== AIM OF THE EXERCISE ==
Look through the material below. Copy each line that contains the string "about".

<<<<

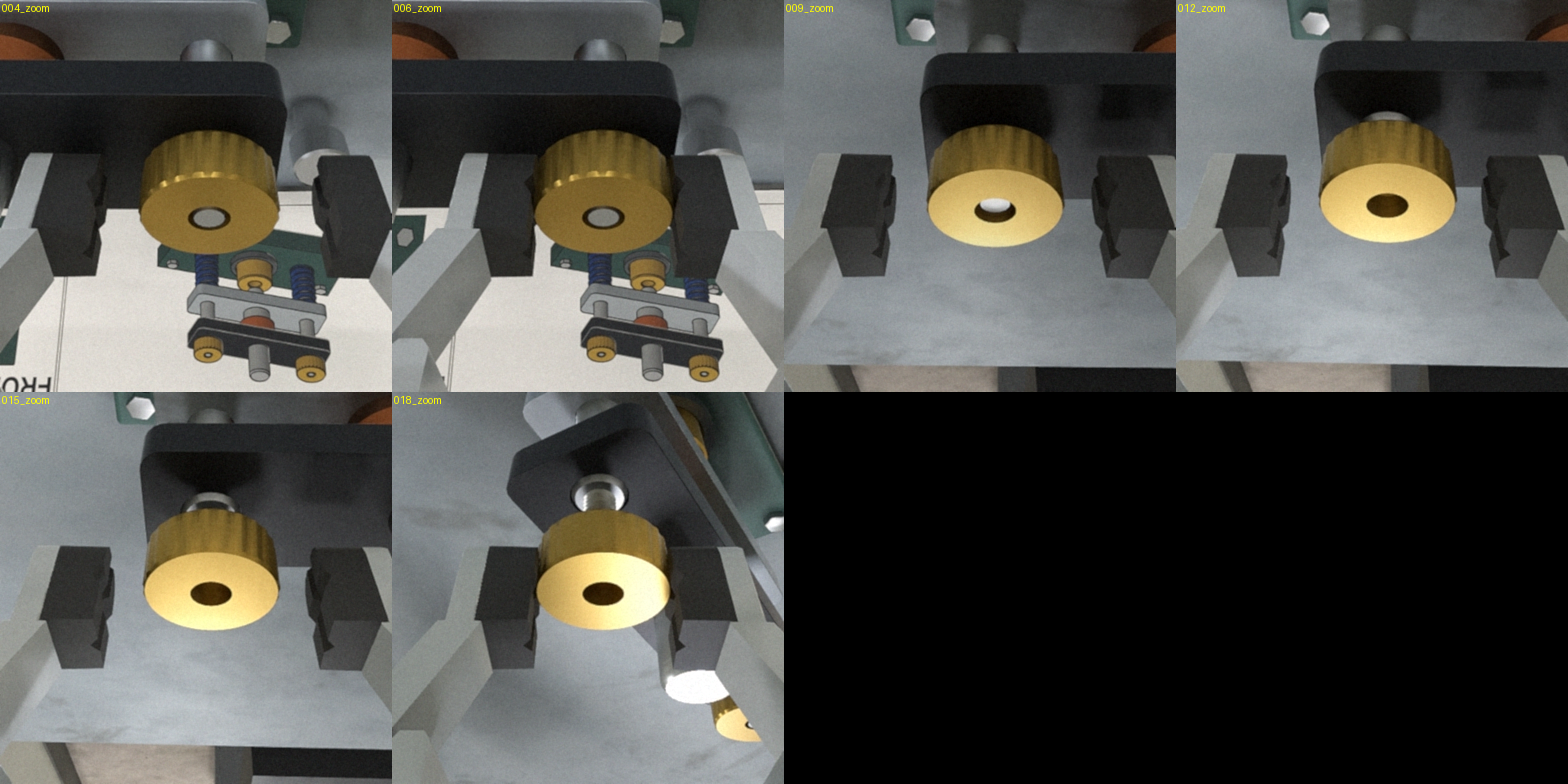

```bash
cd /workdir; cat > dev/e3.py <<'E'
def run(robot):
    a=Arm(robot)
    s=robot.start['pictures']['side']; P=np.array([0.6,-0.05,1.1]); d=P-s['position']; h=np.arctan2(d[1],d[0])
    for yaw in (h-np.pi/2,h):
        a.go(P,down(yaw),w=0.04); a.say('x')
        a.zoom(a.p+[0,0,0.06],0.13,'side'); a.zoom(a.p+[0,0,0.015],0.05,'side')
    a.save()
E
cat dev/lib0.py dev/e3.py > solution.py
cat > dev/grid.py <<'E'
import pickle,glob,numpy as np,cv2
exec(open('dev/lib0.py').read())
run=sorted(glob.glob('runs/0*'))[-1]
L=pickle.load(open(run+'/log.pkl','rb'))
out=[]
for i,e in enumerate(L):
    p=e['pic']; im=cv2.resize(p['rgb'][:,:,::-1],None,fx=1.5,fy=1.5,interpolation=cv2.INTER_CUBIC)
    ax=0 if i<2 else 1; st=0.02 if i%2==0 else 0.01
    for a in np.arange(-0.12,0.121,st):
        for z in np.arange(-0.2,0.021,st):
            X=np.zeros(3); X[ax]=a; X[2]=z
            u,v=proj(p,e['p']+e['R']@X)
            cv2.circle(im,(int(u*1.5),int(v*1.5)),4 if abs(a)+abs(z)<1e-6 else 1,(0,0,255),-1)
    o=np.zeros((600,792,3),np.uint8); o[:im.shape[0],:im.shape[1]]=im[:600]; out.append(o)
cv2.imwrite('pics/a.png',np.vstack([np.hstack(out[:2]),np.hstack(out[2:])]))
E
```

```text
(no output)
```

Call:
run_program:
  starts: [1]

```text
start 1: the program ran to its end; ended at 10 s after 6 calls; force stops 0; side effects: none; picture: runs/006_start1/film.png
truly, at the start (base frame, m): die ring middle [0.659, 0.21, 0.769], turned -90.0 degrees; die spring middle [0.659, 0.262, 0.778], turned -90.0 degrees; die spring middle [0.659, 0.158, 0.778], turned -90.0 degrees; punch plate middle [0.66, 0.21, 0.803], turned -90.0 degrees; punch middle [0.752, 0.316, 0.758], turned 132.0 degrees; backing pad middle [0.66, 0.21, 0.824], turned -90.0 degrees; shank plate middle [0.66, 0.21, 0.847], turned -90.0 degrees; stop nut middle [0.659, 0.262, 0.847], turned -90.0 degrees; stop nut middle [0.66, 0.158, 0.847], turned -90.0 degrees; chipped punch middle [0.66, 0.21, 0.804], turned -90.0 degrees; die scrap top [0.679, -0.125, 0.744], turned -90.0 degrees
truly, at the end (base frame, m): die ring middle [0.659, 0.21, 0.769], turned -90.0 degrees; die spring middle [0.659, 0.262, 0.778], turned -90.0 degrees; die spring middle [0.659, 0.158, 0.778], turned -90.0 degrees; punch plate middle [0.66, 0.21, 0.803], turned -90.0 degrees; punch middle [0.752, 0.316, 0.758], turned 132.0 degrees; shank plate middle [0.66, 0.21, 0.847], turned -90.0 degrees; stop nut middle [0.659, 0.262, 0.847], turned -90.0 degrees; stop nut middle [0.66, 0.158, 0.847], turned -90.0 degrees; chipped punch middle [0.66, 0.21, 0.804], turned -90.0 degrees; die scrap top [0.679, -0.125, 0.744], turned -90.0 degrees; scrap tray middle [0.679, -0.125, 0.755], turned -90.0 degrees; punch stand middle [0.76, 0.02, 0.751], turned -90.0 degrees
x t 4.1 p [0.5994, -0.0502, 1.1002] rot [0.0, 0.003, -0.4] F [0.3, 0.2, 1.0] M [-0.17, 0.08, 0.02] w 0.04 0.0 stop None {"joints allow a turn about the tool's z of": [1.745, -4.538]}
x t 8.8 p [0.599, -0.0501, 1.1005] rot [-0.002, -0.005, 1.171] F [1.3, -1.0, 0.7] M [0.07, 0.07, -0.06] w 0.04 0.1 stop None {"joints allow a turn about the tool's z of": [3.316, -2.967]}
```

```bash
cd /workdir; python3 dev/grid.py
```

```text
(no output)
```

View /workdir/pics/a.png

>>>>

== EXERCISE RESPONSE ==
x t 4.1 p [0.5994, -0.0502, 1.1002] rot [0.0, 0.003, -0.4] F [0.3, 0.2, 1.0] M [-0.17, 0.08, 0.02] w 0.04 0.0 stop None {"joints allow a turn about the tool's z of": [1.745, -4.538]}
x t 8.8 p [0.599, -0.0501, 1.1005] rot [-0.002, -0.005, 1.171] F [1.3, -1.0, 0.7] M [0.07, 0.07, -0.06] w 0.04 0.1 stop None {"joints allow a turn about the tool's z of": [3.316, -2.967]}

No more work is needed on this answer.